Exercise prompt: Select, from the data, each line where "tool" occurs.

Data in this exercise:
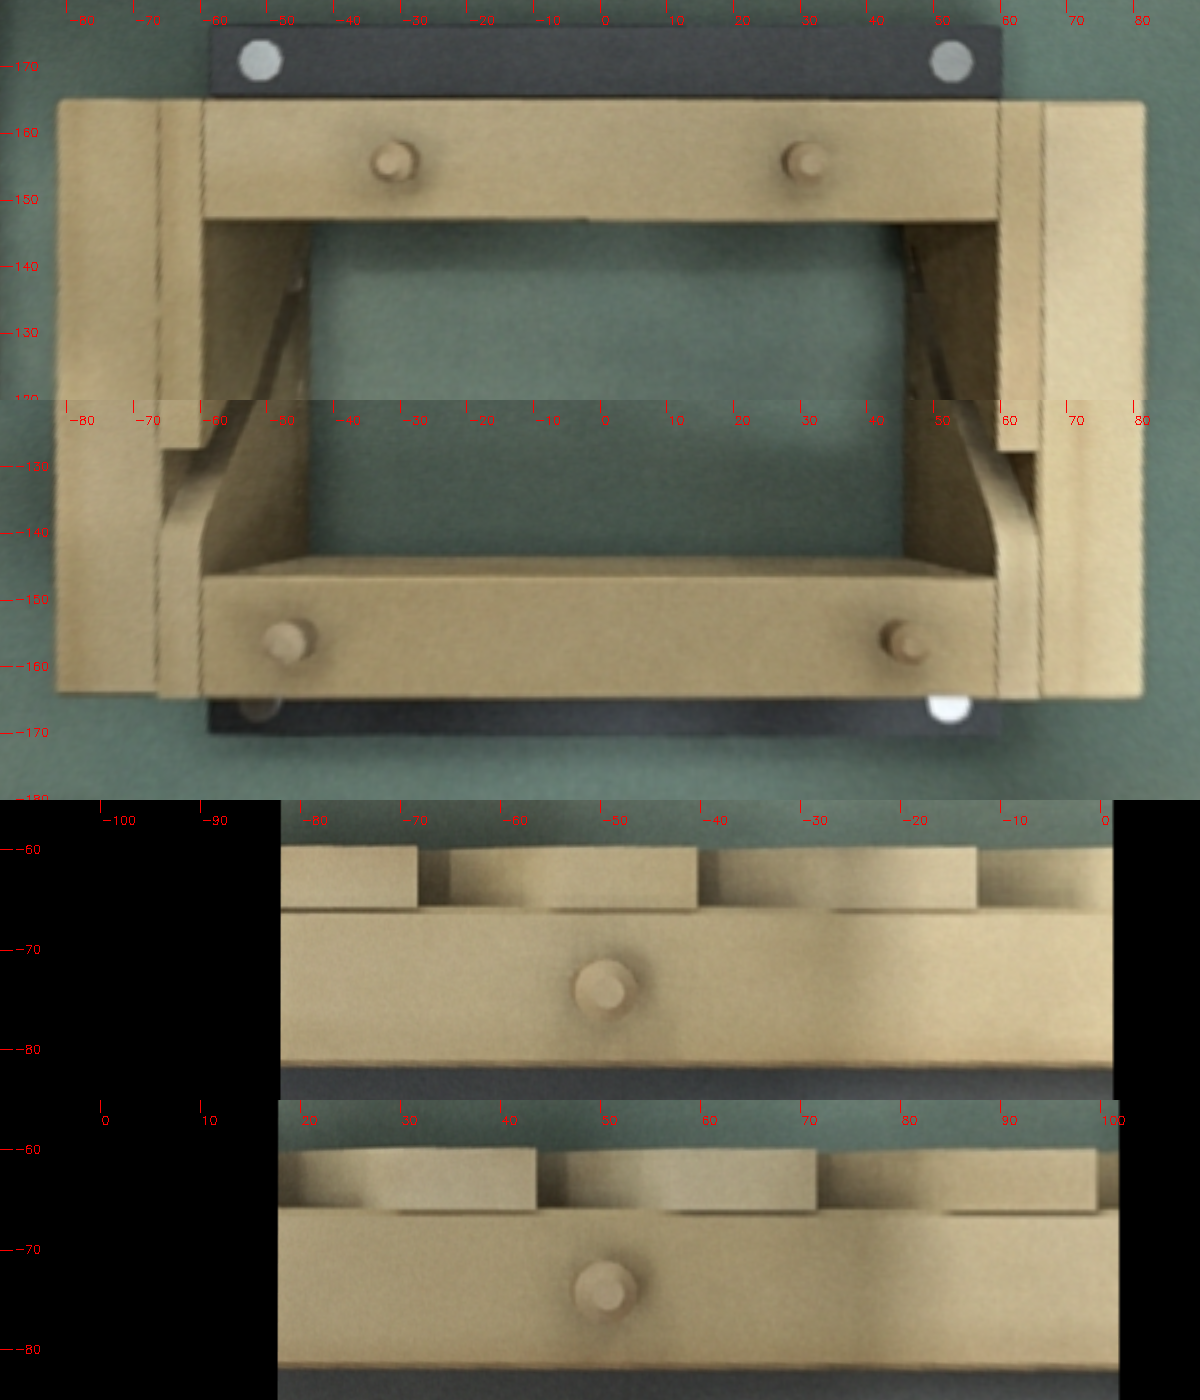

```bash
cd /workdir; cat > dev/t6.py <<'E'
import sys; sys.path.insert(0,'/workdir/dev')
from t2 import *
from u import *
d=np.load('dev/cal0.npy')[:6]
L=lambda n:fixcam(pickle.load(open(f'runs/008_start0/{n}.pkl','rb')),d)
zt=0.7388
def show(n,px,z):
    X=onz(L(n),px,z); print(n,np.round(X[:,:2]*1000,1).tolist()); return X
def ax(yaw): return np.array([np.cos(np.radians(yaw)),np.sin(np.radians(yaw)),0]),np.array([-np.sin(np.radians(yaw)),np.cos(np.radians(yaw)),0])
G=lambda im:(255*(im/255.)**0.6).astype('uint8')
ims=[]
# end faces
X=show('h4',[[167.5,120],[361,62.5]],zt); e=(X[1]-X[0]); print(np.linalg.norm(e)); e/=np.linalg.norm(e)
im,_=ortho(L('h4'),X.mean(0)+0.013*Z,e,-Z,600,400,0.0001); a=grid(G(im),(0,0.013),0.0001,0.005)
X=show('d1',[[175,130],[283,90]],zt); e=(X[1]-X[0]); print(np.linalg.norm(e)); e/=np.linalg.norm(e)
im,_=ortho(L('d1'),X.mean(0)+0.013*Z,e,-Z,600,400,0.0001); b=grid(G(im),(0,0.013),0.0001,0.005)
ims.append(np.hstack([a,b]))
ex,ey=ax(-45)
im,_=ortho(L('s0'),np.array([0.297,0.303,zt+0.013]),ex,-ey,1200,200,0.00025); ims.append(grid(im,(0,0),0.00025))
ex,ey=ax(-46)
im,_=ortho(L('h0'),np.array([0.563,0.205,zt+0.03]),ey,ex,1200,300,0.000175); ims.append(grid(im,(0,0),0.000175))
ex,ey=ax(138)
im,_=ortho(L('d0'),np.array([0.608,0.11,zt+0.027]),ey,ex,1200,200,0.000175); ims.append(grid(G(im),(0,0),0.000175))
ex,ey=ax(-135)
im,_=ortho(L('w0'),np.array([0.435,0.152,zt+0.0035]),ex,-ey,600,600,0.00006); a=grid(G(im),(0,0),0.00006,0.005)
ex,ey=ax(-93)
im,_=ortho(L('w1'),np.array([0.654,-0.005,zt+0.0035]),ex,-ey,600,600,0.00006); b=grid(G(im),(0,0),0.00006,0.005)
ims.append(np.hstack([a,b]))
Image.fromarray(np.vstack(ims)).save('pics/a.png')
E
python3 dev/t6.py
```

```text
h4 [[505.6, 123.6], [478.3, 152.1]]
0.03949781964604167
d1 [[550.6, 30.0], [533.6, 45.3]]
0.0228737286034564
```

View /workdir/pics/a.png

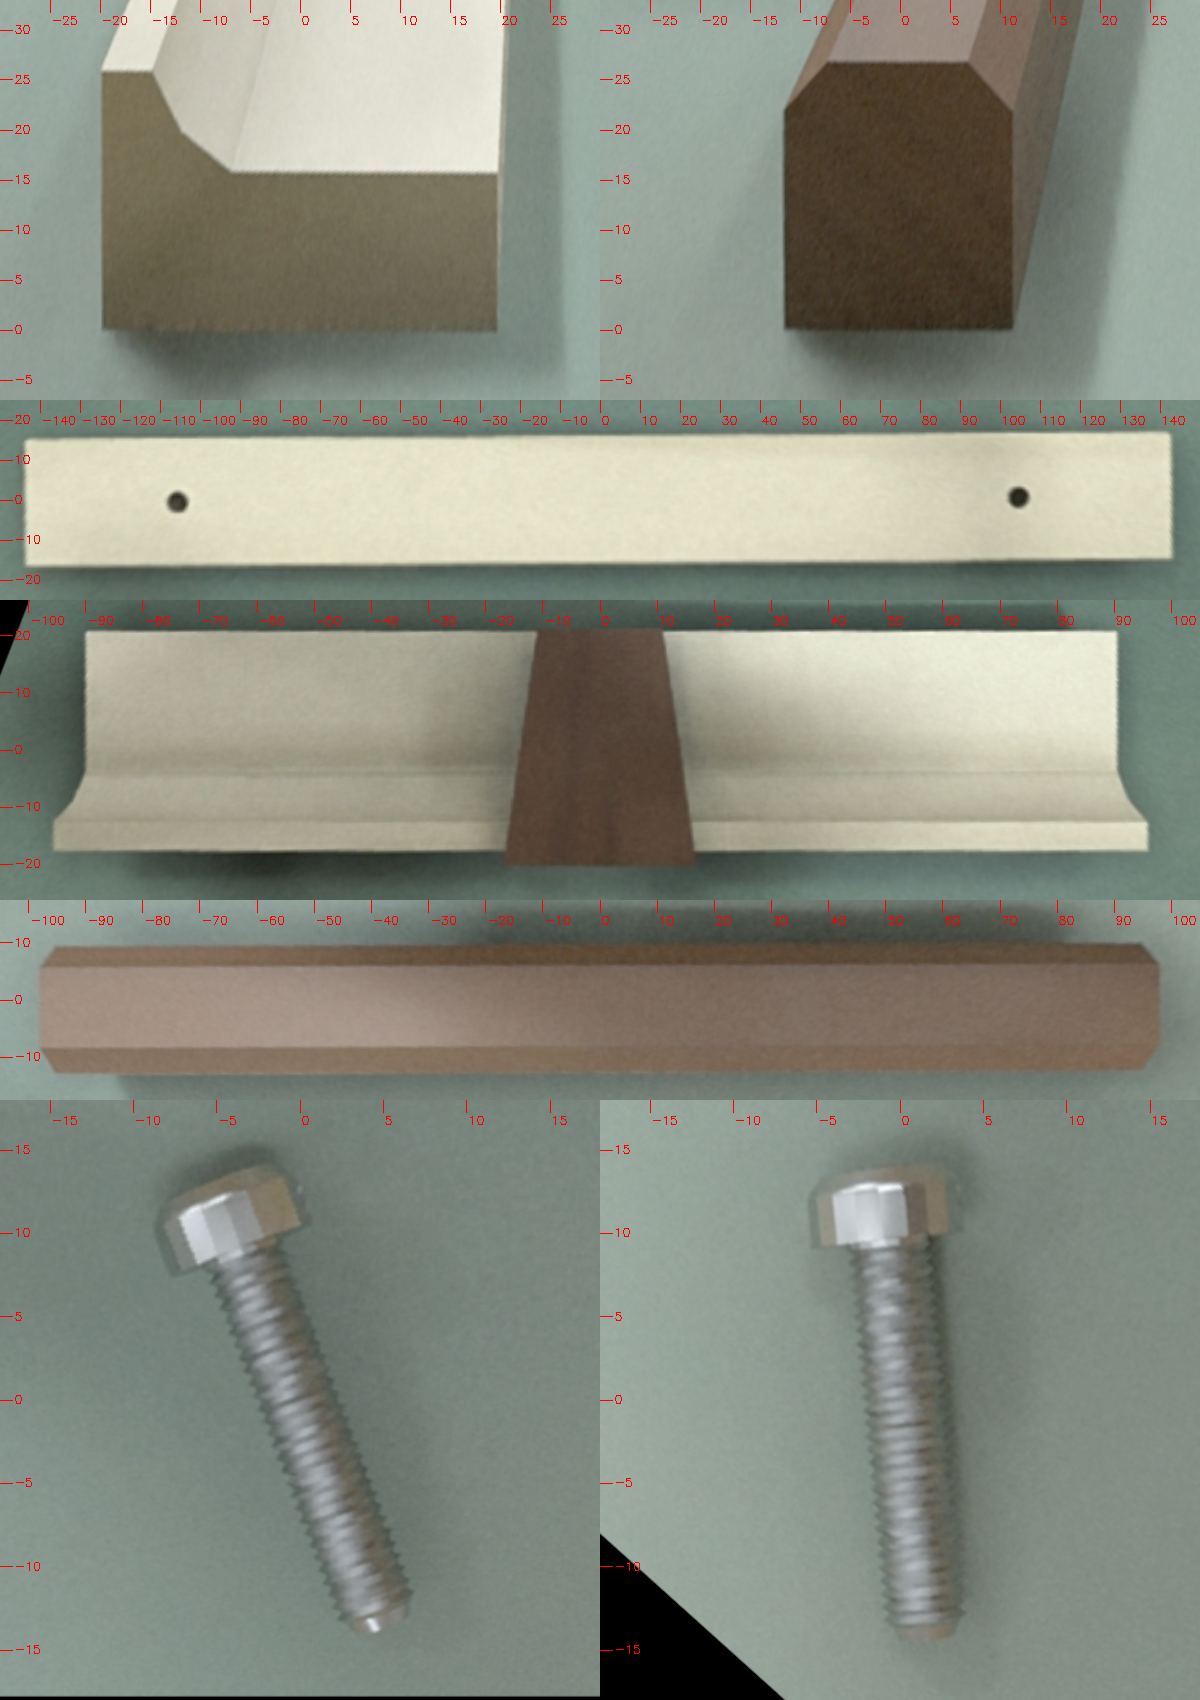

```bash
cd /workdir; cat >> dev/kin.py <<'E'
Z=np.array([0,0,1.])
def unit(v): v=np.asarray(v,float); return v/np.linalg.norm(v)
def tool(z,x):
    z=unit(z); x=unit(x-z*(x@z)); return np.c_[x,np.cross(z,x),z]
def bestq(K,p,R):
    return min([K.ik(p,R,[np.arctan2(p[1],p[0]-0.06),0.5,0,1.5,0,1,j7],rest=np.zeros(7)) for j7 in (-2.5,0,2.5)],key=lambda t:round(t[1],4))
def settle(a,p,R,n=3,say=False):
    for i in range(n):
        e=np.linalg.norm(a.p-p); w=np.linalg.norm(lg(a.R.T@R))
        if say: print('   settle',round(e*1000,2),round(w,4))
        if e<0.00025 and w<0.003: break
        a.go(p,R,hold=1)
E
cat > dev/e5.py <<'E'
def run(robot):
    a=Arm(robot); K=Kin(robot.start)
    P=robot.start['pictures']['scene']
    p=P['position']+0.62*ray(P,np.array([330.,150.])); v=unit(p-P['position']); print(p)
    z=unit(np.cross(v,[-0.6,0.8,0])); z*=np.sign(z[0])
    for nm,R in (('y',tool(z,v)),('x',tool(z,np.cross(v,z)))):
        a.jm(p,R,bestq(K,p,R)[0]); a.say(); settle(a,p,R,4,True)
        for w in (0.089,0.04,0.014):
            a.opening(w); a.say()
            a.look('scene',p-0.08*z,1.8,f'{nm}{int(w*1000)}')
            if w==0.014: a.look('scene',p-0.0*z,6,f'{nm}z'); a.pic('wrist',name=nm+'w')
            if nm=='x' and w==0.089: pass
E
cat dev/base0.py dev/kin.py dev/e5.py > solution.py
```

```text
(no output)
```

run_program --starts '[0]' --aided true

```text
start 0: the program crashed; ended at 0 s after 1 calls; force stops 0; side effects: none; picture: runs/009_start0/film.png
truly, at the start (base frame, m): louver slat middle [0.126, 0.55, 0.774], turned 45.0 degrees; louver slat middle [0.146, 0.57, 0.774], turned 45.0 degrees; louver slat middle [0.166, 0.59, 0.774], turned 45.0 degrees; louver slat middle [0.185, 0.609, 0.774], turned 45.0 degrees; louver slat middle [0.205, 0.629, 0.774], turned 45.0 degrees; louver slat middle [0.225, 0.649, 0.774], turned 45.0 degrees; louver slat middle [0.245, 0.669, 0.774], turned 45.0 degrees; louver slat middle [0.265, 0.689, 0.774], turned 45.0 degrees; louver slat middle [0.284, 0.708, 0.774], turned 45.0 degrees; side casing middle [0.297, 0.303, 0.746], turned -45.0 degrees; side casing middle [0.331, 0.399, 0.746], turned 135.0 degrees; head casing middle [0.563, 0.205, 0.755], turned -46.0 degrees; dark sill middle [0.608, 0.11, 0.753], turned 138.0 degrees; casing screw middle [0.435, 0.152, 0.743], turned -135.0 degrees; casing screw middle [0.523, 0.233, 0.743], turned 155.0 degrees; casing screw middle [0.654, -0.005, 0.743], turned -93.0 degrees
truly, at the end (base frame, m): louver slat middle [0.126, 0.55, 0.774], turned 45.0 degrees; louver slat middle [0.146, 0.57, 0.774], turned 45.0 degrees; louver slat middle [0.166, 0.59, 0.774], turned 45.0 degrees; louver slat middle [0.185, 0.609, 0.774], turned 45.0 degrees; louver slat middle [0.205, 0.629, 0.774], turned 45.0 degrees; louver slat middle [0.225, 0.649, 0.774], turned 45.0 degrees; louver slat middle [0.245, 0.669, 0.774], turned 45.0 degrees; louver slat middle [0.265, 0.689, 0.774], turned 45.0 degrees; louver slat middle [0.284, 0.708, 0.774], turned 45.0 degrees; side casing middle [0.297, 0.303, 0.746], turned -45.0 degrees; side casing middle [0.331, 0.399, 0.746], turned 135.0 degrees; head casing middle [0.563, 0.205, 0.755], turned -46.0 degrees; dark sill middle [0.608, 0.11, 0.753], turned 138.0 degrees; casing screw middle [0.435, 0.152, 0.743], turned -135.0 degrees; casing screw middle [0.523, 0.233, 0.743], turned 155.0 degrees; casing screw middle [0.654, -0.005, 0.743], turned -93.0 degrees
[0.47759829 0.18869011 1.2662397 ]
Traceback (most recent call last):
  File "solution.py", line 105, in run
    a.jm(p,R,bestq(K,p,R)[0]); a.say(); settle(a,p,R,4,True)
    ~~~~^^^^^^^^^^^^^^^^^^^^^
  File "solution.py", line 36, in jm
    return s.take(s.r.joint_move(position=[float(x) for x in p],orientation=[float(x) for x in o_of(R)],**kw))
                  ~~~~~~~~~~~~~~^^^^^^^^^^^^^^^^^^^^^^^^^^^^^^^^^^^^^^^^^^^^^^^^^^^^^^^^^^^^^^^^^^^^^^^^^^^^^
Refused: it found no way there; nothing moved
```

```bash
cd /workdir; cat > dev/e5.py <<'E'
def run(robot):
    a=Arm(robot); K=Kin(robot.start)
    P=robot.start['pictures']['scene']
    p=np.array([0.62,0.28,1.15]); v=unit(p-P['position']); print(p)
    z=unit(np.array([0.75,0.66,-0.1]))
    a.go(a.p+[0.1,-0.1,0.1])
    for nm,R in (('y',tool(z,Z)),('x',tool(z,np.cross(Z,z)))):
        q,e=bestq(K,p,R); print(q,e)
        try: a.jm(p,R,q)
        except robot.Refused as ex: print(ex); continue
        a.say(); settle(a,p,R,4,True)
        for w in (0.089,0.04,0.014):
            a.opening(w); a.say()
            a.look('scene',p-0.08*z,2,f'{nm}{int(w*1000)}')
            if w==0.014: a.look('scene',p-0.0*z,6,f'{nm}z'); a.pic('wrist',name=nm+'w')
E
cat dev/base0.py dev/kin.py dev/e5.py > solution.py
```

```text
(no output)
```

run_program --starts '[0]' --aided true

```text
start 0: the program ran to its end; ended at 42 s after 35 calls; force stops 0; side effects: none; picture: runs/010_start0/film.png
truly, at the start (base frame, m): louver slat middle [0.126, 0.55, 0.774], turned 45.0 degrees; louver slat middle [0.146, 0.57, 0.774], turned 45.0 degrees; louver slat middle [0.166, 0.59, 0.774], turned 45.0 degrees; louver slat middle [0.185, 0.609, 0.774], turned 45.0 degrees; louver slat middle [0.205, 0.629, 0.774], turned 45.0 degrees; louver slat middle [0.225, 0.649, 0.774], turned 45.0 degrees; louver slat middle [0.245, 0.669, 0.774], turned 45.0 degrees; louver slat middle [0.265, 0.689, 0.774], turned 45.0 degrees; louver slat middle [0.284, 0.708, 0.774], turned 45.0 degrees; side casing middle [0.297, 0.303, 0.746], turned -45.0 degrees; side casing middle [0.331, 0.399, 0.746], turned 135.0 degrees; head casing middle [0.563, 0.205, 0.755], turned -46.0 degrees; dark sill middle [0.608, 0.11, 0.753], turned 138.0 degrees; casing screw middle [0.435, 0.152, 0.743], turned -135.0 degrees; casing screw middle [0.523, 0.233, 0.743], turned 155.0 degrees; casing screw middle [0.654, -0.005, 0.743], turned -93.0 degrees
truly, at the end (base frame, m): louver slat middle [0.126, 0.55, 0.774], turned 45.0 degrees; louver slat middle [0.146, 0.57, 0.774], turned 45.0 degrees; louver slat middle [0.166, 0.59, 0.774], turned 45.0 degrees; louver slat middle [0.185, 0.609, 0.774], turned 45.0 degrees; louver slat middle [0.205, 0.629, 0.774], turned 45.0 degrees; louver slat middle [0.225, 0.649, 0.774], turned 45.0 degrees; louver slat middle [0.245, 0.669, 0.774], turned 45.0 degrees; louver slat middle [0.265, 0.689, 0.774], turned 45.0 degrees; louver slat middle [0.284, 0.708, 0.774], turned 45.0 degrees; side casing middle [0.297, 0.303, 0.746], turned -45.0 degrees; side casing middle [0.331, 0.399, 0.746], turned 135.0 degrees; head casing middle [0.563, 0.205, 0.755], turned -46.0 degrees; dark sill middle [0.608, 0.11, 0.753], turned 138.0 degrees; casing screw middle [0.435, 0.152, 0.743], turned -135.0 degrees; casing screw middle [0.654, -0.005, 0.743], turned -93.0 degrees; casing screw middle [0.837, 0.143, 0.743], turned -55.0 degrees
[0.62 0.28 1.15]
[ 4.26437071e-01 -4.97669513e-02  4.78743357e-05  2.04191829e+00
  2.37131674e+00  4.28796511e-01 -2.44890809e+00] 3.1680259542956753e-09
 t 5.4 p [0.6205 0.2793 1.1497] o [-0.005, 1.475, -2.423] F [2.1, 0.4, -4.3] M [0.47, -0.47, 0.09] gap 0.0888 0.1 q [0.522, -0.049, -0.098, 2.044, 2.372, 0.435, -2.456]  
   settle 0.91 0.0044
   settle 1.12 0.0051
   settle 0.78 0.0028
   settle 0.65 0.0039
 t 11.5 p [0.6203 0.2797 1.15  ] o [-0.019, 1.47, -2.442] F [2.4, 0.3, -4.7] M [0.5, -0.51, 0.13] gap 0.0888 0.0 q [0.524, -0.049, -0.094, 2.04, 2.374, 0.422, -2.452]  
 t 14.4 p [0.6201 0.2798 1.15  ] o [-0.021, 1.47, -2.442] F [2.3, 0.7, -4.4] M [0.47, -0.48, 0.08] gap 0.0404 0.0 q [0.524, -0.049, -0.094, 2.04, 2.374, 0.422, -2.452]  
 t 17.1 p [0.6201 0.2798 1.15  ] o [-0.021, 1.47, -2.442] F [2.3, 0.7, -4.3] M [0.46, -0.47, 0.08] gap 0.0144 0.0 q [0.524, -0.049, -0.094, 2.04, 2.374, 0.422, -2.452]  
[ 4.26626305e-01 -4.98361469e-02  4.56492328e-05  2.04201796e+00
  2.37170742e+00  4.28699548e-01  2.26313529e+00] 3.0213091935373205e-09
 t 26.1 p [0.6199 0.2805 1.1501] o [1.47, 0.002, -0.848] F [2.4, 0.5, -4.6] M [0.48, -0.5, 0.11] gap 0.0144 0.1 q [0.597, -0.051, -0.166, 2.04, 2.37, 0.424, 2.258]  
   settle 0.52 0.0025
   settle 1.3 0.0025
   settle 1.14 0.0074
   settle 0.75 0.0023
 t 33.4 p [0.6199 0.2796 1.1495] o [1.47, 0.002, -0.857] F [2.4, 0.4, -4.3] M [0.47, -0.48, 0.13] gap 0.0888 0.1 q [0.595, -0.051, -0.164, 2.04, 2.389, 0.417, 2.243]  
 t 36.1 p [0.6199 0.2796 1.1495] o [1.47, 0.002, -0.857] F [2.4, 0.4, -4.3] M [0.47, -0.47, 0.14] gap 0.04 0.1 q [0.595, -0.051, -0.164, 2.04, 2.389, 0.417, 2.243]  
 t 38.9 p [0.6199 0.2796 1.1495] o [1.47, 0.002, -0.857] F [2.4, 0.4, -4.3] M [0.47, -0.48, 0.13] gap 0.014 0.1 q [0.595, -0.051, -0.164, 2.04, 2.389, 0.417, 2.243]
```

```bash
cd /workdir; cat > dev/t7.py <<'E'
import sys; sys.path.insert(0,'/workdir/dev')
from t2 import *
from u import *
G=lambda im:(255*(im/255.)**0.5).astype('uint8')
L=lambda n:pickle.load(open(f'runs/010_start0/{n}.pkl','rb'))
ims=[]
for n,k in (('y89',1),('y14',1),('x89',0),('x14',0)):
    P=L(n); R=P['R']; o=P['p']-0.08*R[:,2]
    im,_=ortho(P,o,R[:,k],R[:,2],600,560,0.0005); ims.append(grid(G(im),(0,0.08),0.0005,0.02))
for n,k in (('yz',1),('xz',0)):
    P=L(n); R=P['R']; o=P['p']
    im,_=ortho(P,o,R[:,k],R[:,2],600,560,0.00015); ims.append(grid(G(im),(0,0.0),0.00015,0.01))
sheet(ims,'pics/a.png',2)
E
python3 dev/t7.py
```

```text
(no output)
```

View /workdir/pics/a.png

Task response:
def tool(z,x):
    for nm,R in (('y',tool(z,v)),('x',tool(z,np.cross(v,z)))):
    for nm,R in (('y',tool(z,Z)),('x',tool(z,np.cross(Z,z)))):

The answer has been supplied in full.